Le verdict, rendu tard dans la nuit par la cour d’appel de Tunis, a provoqué une vive émotion parmi les défenseurs de la liberté de la presse. Pour les proches de Zied El-Heni, cette décision ne constitue malheureusement pas une surprise, mais s’inscrit dans une série de procédures visant les journalistes critiques depuis plusieurs années.

Sa fille, Ithar El-Heni, dénonce un « acharnement judiciaire » destiné, selon elle, à faire taire les voix indépendantes. « Cette confirmation en appel est une preuve supplémentaire de la volonté du pouvoir de réduire au silence ceux qui refusent de renoncer à leur liberté de parole », affirme-t-elle.

Cette affaire ne constitue d’ailleurs pas le seul front judiciaire auquel Zied El-Heni est confronté.
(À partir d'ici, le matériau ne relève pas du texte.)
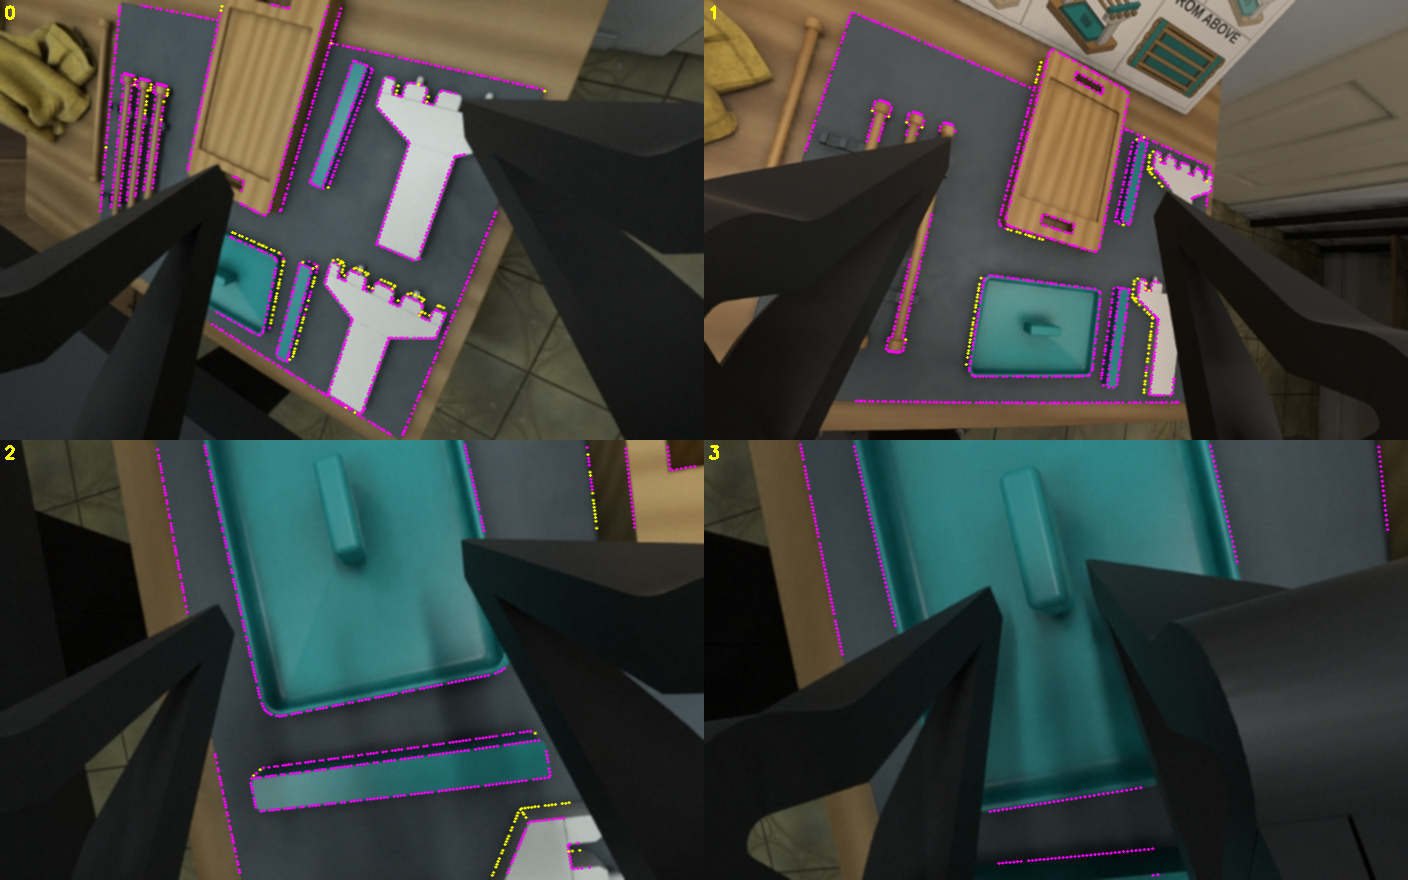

Le 10 juin dernier, un nouveau mandat de dépôt a été émis contre lui ainsi que contre un ancien ministre de la Culture dans une affaire d’« abus de pouvoir » remontant à la période où le journaliste exerçait des fonctions de conseiller municipal après la révolution de 2011. Une procédure distincte qui pourrait donner lieu à un nouveau procès dans les prochains mois.

Journaliste engagé de longue date, Zied El-Heni n’en est pas à son premier affrontement avec les autorités. Déjà connu pour son opposition aux dérives autoritaires avant la révolution tunisienne, il avait également été condamné en 2024 à six mois de prison avec sursis dans une autre affaire. Malgré cette succession de poursuites, ses proches assurent qu’il demeure fidèle à ses convictions.

« Il reste debout, combatif et inébranlable », confie sa fille, qui affirme que ni les conditions de détention ni les pressions judiciaires n’entameront sa détermination à défendre la liberté d’expression.

On relève également une multiplication des procédures fondées sur le décret-loi 54 relatif à la lutte contre les fausses informations et les infractions commises par voie électronique. Ce texte, présenté par les autorités comme un outil de lutte contre la désinformation, est critiqué par de nombreuses organisations qui estiment qu’il sert de plus en plus à poursuivre des journalistes, des militants et des citoyens exprimant des opinions critiques.

L’affaire Zied El-Heni illustre un rétrécissement progressif de l’espace médiatique tunisien. Dans un pays longtemps considéré comme l’une des principales réussites démocratiques issues du Printemps arabe, la succession de condamnations visant des journalistes alimente les craintes d’un retour durable à un climat où l’exercice du journalisme indépendant devient de plus en plus risqué.